Cómo dar brillo con almíbar o mermelada de albaricoque
El acabado brillante no es solo estético: también ayuda a conservar la tarta un poco más jugosa. Con el almíbar, mezcla 100 ml de agua y 100 g de azúcar, hiérvelos juntos 2-3 minutos y aplícalo en caliente, recién hecho.
Con la mermelada de albaricoque, caliéntala en el microondas o en un cazo pequeño, y si la notas muy espesa, aligérala con un poco de agua. Si quieres una textura más fina y sin trozos, pásala por un colador antes de usarla.
En ambos casos, pincela la superficie justo al sacar la tarta del horno, mientras todavía está caliente: es el momento en que el glaseado se reparte mejor y queda uniforme.
Cómo servir y conservar la tarta de manzana con hojaldre
Esta tarta está buena tanto recién horneada y templada como fría al día siguiente, así que puedes prepararla con antelación sin problema.

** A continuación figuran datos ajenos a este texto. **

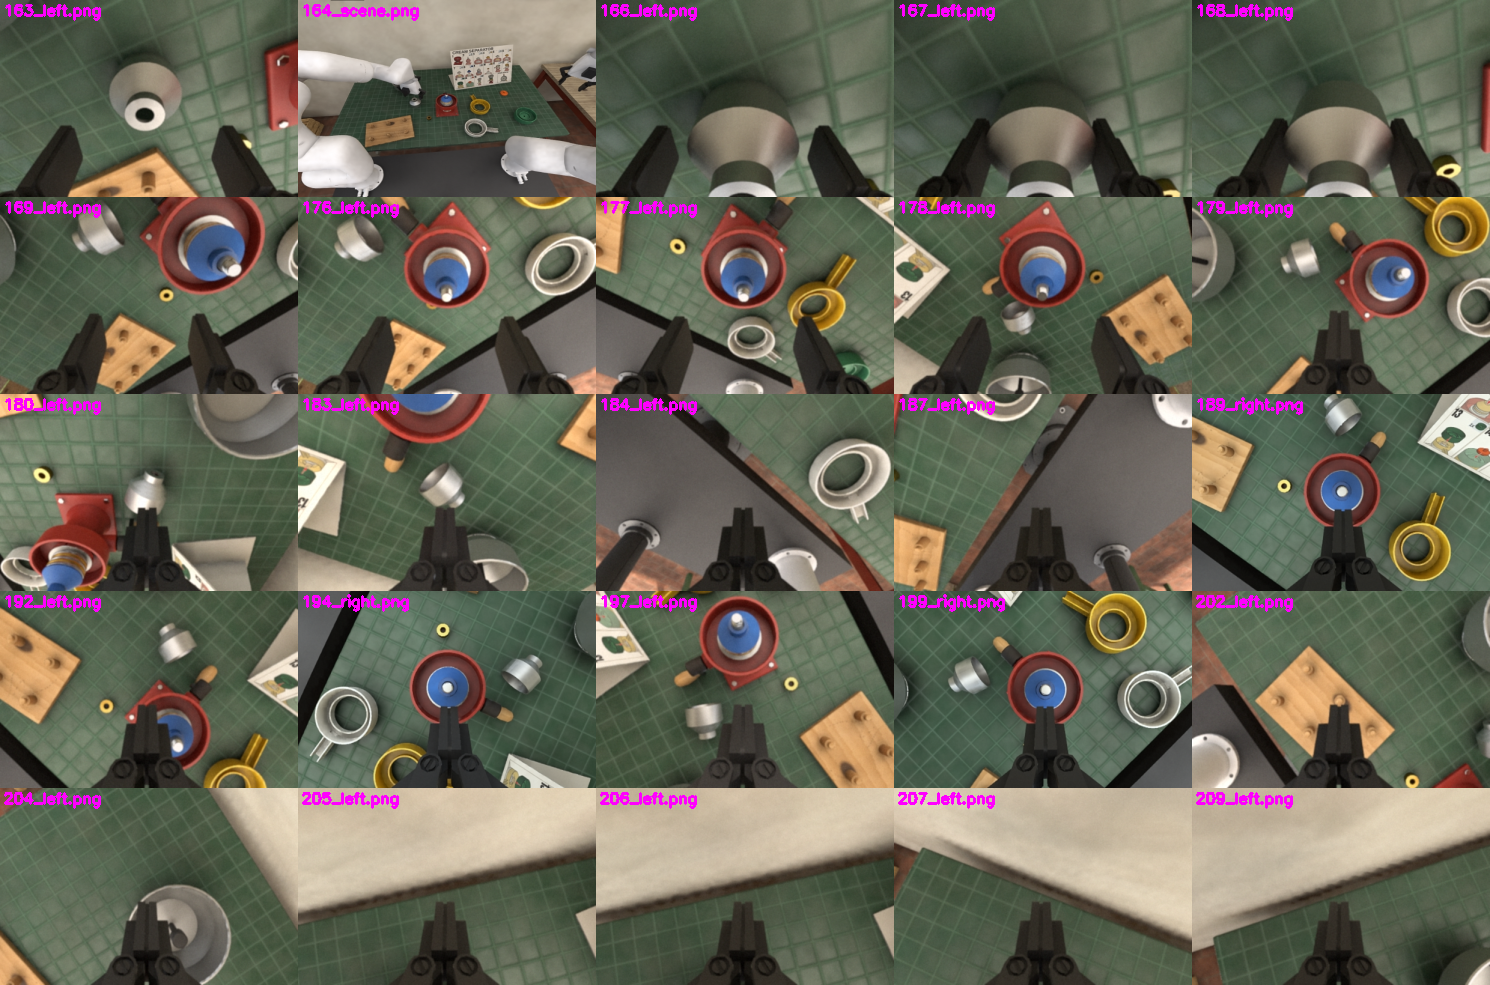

Si la sirves caliente, una bola de helado de vainilla al lado la convierte en un postre todavía más goloso.
De una lámina de hojaldre suelen salir entre 6 y 8 porciones, cantidad de sobra para una merienda familiar o una mesa de celebración. Como referencia aproximada, y siempre según los ingredientes exactos que uses, una ración ronda las 333 kcal.
Con estos pasos y un par de trucos bien aplicados, tu tarta de manzana con hojaldre quedará crujiente por fuera y jugosa por dentro, lista para triunfar en cualquier mesa. Anímate a probarla este fin de semana y ajusta el glaseado a tu gusto.